Mary Arizona "Zonia" Baber (August 24, 1862 – January 10, 1956), was an American geographer and geologist best known for developing methods for teaching geography. Her teachings emphasized experiential learning through fieldwork and experimentation.
As Baber's hometown did not offer education beyond elementary school, she moved 130 miles to Paris, Illinois to attend high school where she lived with her uncle. After high school, she attended "Normal school" to train as a teacher.
Baber started her career as a private school principal from 1886 to 1888. She then took a job teaching at Cook County Normal School (now Chicago State University), where she served as the head of the Geography Department from 1890 to 1899. She taught the interdependence of structural geography, history, and the natural sciences. These courses focused on primarily geography, continental study, meteorology, and mathematical geography. While teaching, Baber also took classes in geology, including the first class that accepted women. She earned her Bachelor of Science in 1904.
From 1901 to 1921 Baber worked as an associate professor and head of geography and geology in the Department of Education at the University of Chicago. At the same time, she was the principal of the University of Chicago Laboratory Schools.
When it came to teaching, Baber preferred to focus on fieldwork—enabling her students to act and discover rather than memorize facts. Baber's teaching methods are still used today.
The student discovers too late that ordinary unrelated knowledge is not power; that only scientific knowledge—unified, related experiences—are valuable.

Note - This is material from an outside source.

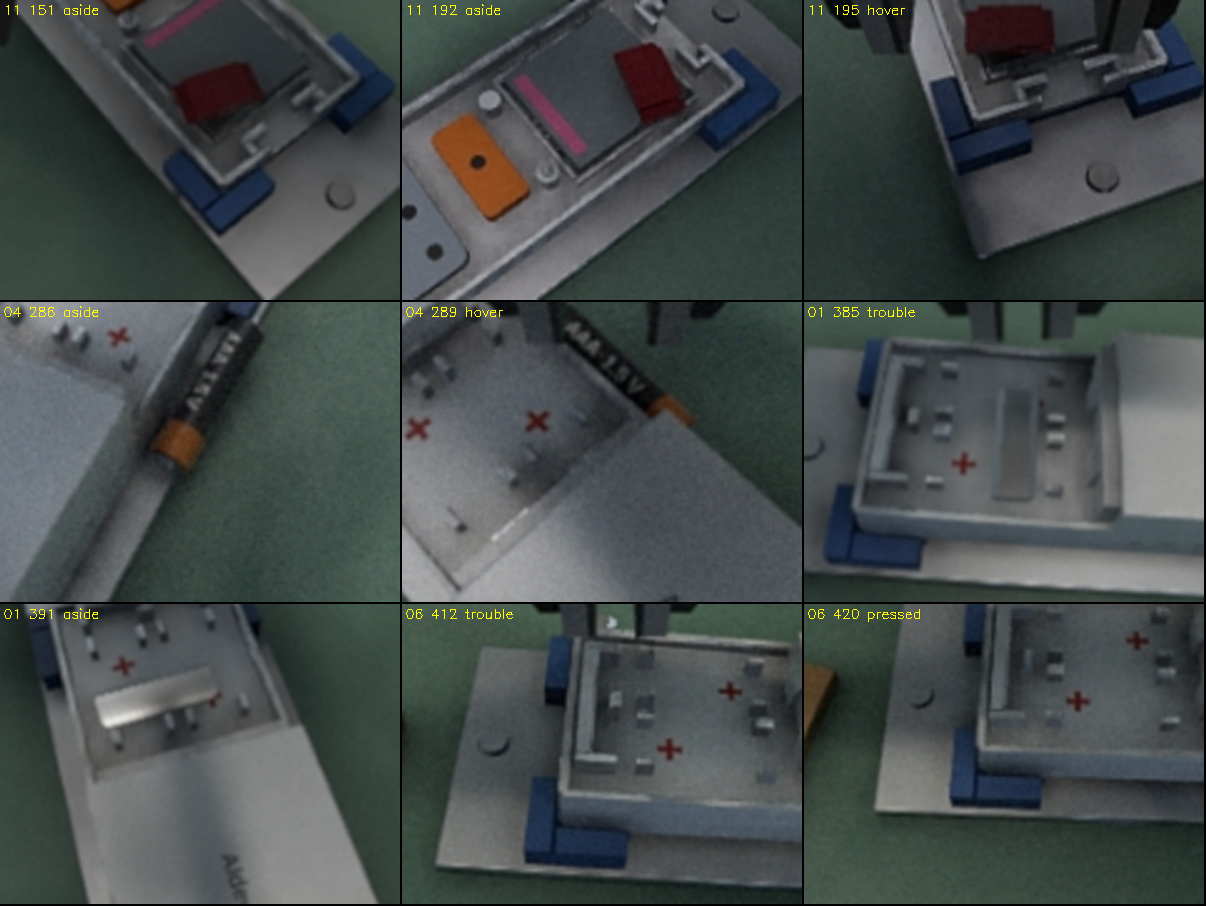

Baber promoted field trips and first-hand experience rather than the memorization of facts and definitions, but she also worked to improve conventional learning aids. During her time as chairwoman of the Women's International League for Peace and Freedom (WILPF), she created a committee to scrutinize textbooks in order to replace antiquated or inappropriate phrases and concepts with ones intended to stop the perpetuation of negative prejudices.
In 1920, Baber published "A Proposal for Renaming the Solar Circles in the Journal of Geography". The north and south solar tropics are traditionally referred to as the Tropic of Capricorn and the Tropic of Cancer, Baber proposed the name be changed to The Northern Tropic and The Southern Tropic. Today both terms are accepted in the world of geography, though no official change was made. In 1898 Baber co-founded the Geographic Society of Chicago. She served as the President and was involved with the Society for 50 years. In 1948 she received a lifetime achievement award.